Viajaba hacia Cobá, en la península de Yucatán, cuando en la carretera llamó mi atención una pequeña pirámide junto a la base de un puente. Era idéntica en todo, menos en el tamaño, a aquellas que años atrás me habían deslumbrado en el Petén.
Aunque no dije nada, el chofer del carro, un yucateco joven, supo leer la sorpresa en mi cara. “¿Sabes qué es?”, preguntó desde el espejo retrovisor. Respondí que sí, pero que ignoraba la función de aquella obra en miniatura, hecha como para que jugaran niños.
Quiso conocer cómo andaba yo en materia de credulidad e intuí por dónde iba la procesión; como no estaba interesado en un diálogo directo hacia una calle sin salida, opté por una respuesta conciliadora: “No creo, ni dejo de creer”.
Era de noche y aun en la oscuridad se sentía la presencia del mar, sobre todo en el bochorno que se imponía sobre el aguacero. Faltaba mucho para llegar al destino y necesitábamos comer. Paramos en una pizzería y cuando estuvimos instalados en la mesa, y ya habíamos ordenado, el chofer volvió al asunto de la pirámide.
“Cuando empezaron a construir el puente que viste, no había manera de avanzar”, dijo. “Lo que hacían los trabajadores un día amanecía despedazado al día siguiente; así pasó varias veces”.
Imaginé la obra en el suelo, a los obreros sorprendidos y en busca de respuestas. Hallarlas, según la versión del chofer, fue más o menos sencillo... aunque no estaban en este mundo.
Después de muchas consultas, los encargados de levantar el puente concluyeron que había solo una explicación posible: en el proceso de abrir la tierra habían destruido algo, posiblemente una tumba, y los aluxes, enojados por la profanación, harían imposible continuar.
Para los descendientes de los mayas, los aluxes son, en términos sencillos, como los duendes para otros pueblos.
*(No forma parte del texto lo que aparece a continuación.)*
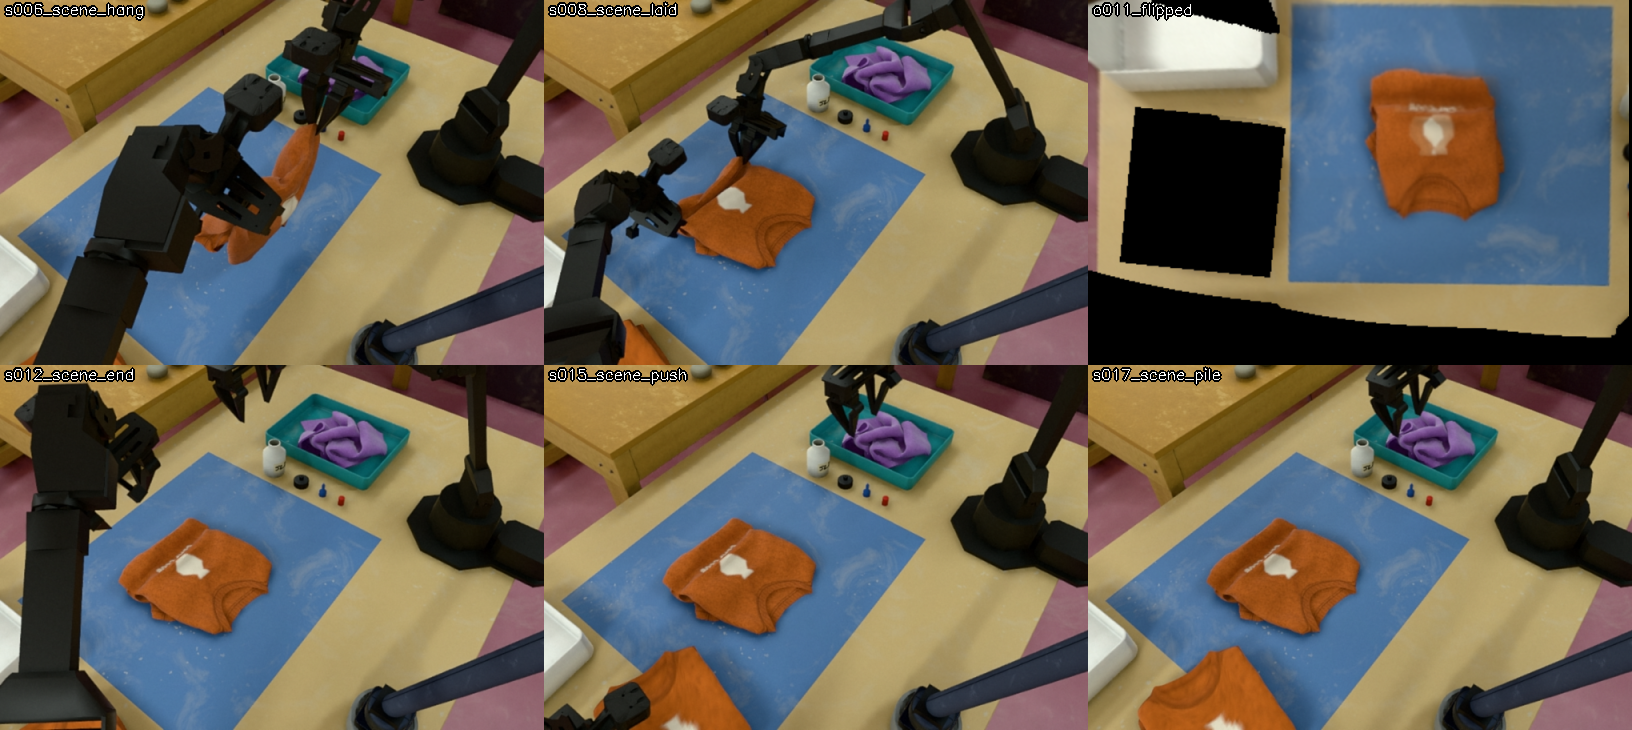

Se dedican a las travesuras, esconden objetos, pierden animales, echan a perder las milpas, botan con herramientas diminutas incluso el concreto más firme.
La pirámide bajo el puente pretendía calmar la molestia de los aluxes y la construcción terminada –y en uso– atestiguaba el éxito de la maniobra.

El episodio oído aquella noche, bajo la lluvia, no resultó para mí algo ocasional. Fui niño cuando era común que se hablara de experiencias que excedían lo comprensible. Para no ir muy lejos, crecí oyendo a mi madre contar que en su juventud vivió un hecho extraordinario.
Tenía 18 años cuando entró a trabajar como enfermera al Hospital San Juan de Dios, dirigido entonces por las Hermanas de la Caridad, quienes descubrieron pronto su vocación y al poco tiempo de haber empezado le asignaron el turno de noche en una pensión, espacio que ocupaban los pacientes de plata.
Una madrugada, mientras se encontraba en un cubículo, oyó aproximarse un manojo de llaves. Siguió en lo que estaba, convencida de que era alguna de las monjas; únicamente se giró al sentir una mano sobre su hombro derecho.
Horas después, cuando salió del desmayo, dijo a quienes la atendían que al darse la vuelta, sus ojos se toparon con una religiosa suspendida en el aire.
“Después me explicaron”, relataría mi madre muchas veces, “que si se atrevió a tocarme, fue porque vio que yo era valiente, que yo debía haberle preguntado, como hacía con las otras monjas, ‘hermana, ¿qué se le ofrece?’”.
Todo aquello lo creía yo a ciegas, sin dudar nunca de nada. Con el paso del tiempo, entendí que el ámbito en el cual crecieron mis padres fue muy distinto al mío; para ellos, lo real y lo mágico eran siameses. Yo opté por separarlos, pero eso no evitó que una noche los encontrara tan juntos como antes.
Soñé que visitaba a una amiga mexicana cuya casa no había visto nunca. Soñé que su apartamento se encontraba en un segundo piso, que la pintura era turquesa y que por una ventana pequeña se veía a los lejos la Ciudad de México.
Días después, mientras conversaba con ella, recordé el sueño y lo compartí. Oí su silencio... “Mi casa está en un segundo piso, hasta la semana pasada fue turquesa y tiene una ventana, aunque es grande, por la que puedo ver la Ciudad de México”.
Pensé que bromeaba, pero insistió en que no: la casa de mi sueño era la suya, solo que a 2.000 kilómetros de aparente distancia.
Dejé de buscar una explicación para aquello, también para la historia del chofer yucateco y para lo vivido por mi madre en el San Juan de Dios de los años cuarenta. Quién sabe, tal vez todo sea como lo vio Rubén Darío: “La vida es misterio; la luz ciega y la verdad inaccesible asombra”.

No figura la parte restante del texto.